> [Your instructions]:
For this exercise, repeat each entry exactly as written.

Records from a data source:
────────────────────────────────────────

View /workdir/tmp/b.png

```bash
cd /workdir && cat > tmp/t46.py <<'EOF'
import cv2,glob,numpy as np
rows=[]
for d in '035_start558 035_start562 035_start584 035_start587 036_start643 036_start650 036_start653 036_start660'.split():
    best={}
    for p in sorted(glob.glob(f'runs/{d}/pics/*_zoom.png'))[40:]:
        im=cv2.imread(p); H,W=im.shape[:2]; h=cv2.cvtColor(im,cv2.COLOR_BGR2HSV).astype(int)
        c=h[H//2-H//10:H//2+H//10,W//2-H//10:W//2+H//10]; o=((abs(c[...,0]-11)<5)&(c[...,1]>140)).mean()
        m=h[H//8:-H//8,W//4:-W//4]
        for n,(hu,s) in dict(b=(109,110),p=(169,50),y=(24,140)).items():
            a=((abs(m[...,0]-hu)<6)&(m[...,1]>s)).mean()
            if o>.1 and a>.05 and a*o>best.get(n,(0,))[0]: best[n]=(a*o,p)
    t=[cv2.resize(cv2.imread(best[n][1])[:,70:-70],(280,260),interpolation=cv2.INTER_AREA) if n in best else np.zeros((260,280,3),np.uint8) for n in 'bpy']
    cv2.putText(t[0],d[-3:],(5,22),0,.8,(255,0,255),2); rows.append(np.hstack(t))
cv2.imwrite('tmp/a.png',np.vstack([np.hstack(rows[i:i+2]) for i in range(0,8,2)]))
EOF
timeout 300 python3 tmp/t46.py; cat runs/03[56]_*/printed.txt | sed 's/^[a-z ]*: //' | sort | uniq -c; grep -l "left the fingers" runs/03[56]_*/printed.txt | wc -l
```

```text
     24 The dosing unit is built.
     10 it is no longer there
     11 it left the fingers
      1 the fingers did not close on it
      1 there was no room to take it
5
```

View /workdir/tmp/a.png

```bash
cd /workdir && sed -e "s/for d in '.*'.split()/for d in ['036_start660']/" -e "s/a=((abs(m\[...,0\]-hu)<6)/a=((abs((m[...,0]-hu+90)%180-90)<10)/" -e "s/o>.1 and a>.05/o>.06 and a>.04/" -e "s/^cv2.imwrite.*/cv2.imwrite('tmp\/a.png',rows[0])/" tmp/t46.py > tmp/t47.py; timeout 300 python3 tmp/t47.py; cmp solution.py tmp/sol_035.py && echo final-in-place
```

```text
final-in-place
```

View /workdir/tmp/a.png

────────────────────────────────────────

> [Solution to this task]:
View /workdir/tmp/b.png

```bash
cd /workdir && cat > tmp/t46.py <<'EOF'
import cv2,glob,numpy as np
rows=[]
for d in '035_start558 035_start562 035_start584 035_start587 036_start643 036_start650 036_start653 036_start660'.split():
    best={}
    for p in sorted(glob.glob(f'runs/{d}/pics/*_zoom.png'))[40:]:
        im=cv2.imread(p); H,W=im.shape[:2]; h=cv2.cvtColor(im,cv2.COLOR_BGR2HSV).astype(int)
        c=h[H//2-H//10:H//2+H//10,W//2-H//10:W//2+H//10]; o=((abs(c[...,0]-11)<5)&(c[...,1]>140)).mean()
        m=h[H//8:-H//8,W//4:-W//4]
        for n,(hu,s) in dict(b=(109,110),p=(169,50),y=(24,140)).items():
            a=((abs(m[...,0]-hu)<6)&(m[...,1]>s)).mean()
            if o>.1 and a>.05 and a*o>best.get(n,(0,))[0]: best[n]=(a*o,p)
    t=[cv2.resize(cv2.imread(best[n][1])[:,70:-70],(280,260),interpolation=cv2.INTER_AREA) if n in best else np.zeros((260,280,3),np.uint8) for n in 'bpy']
    cv2.putText(t[0],d[-3:],(5,22),0,.8,(255,0,255),2); rows.append(np.hstack(t))
cv2.imwrite('tmp/a.png',np.vstack([np.hstack(rows[i:i+2]) for i in range(0,8,2)]))
EOF
timeout 300 python3 tmp/t46.py; cat runs/03[56]_*/printed.txt | sed 's/^[a-z ]*: //' | sort | uniq -c; grep -l "left the fingers" runs/03[56]_*/printed.txt | wc -l
```

```text
     24 The dosing unit is built.
     10 it is no longer there
     11 it left the fingers
      1 the fingers did not close on it
      1 there was no room to take it
5
```

View /workdir/tmp/a.png

```bash
cd /workdir && sed -e "s/for d in '.*'.split()/for d in ['036_start660']/" -e "s/a=((abs(m\[...,0\]-hu)<6)/a=((abs((m[...,0]-hu+90)%180-90)<10)/" -e "s/o>.1 and a>.05/o>.06 and a>.04/" -e "s/^cv2.imwrite.*/cv2.imwrite('tmp\/a.png',rows[0])/" tmp/t46.py > tmp/t47.py; timeout 300 python3 tmp/t47.py; cmp solution.py tmp/sol_035.py && echo final-in-place
```

```text
final-in-place
```

View /workdir/tmp/a.png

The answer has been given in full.